Hoe stop je deze cirkel? Ten eerste, stop met positief denken en start met eerlijk denken. Positieve denkers zijn de grootste magische denkers. Je hebt helemaal niks aan gedachten als ‘het komt allemaal wel goed’. Los problemen nu op, ga nu achter die targets aan en ben proactief. Houd op met te geloven in eenhoorns, toverspreuken en dat er altijd een mooi einde is.
Download de eerste vijf hoofdstukken van Straight-Line Leadership
Kennis maken met de basis van Straight-Line Leadership? Download dan de eerste vijf hoofdstukken van het boek.
3. Een onzichtbare zwakke ‘inner stance’
Als het niet ligt aan angst of magisch denken, komt uitstelgedrag doordat je iets van jezelf (nog) niet ziet. Je hebt onwerkbare patronen draaien, maar bent je daar niet van bewust. Je innerlijke positie, oftewel je ‘inner stance’, is ineffectief op een manier die voor jou onzichtbaar is.
Misschien heb je een vervormd beeld van wie je bent, wat je tegenhoudt om in actie te komen. Denk aan een ondernemer die komt vanuit: ik ben tolerant. Die ondernemer zal een slecht functionerende medewerker niet willen aanspreken op zijn gedrag. In feite is hij te tolerant en wil hij geen confrontaties aangaan, maar zelf ziet hij dat niet. Hij stelt het gesprek dus maar uit.

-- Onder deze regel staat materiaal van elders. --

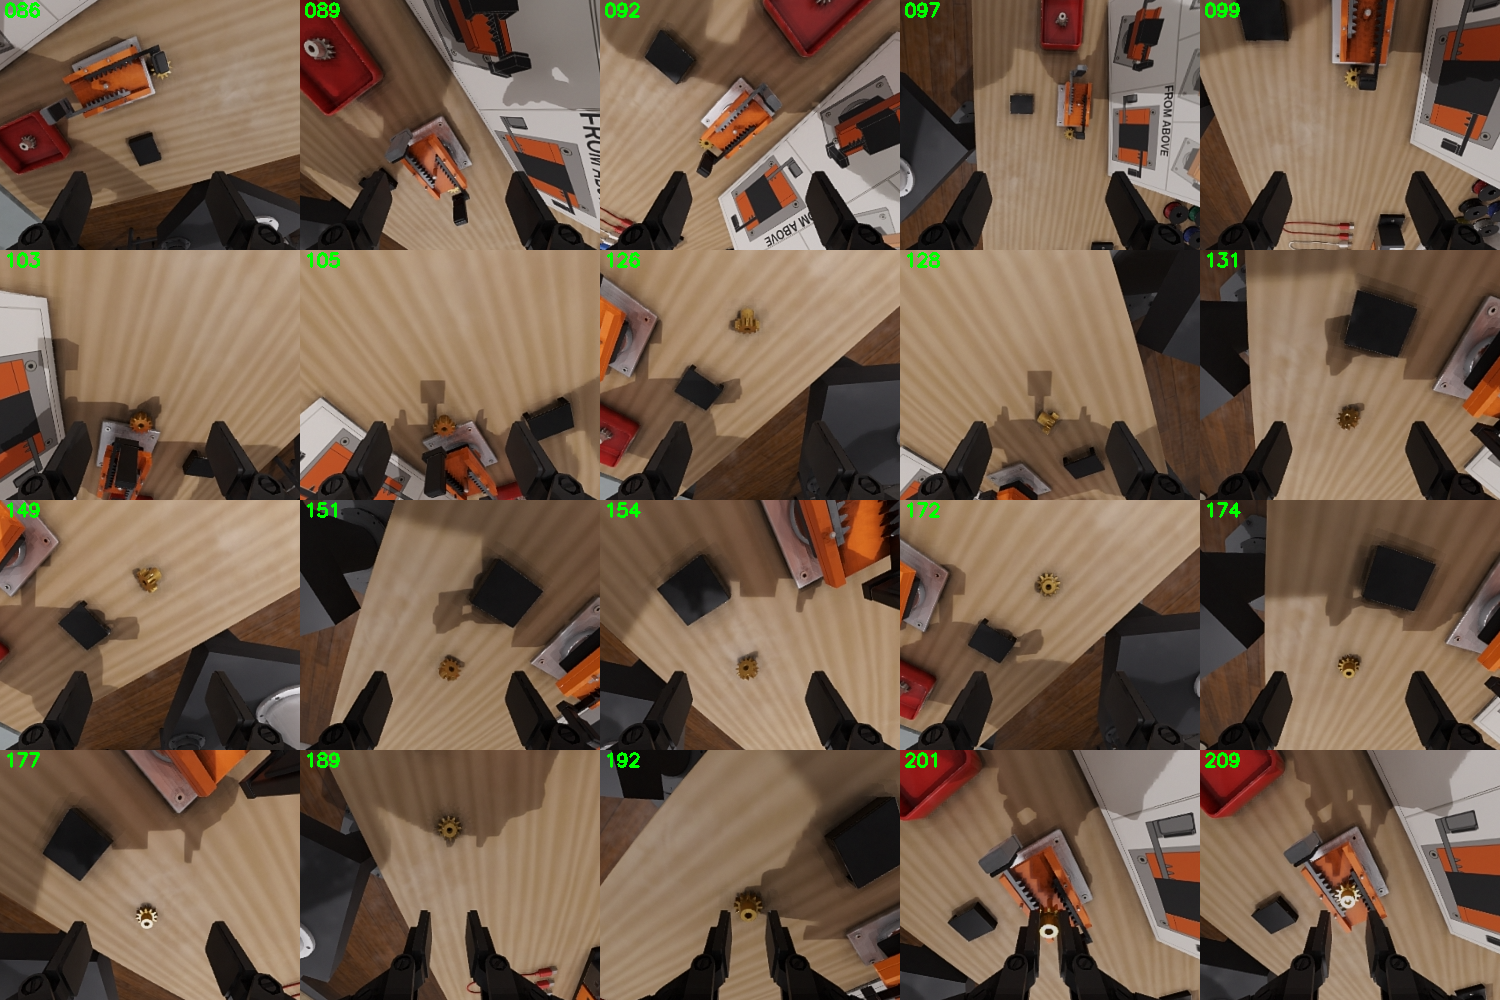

Het is niet makkelijk om te zien waar je een onzichtbare zwakke inner stance hebt. Een leider kijkt echter altijd naar dat wat hij nog niet ziet. Als leider ben je altijd bewust van het feit dat er veel is dat je simpelweg niet weet. Sterker nog, je gaat bewust op zoek naar nog onbekende werelden. Het werk van een leider bevindt zich juist op onbekend terrein.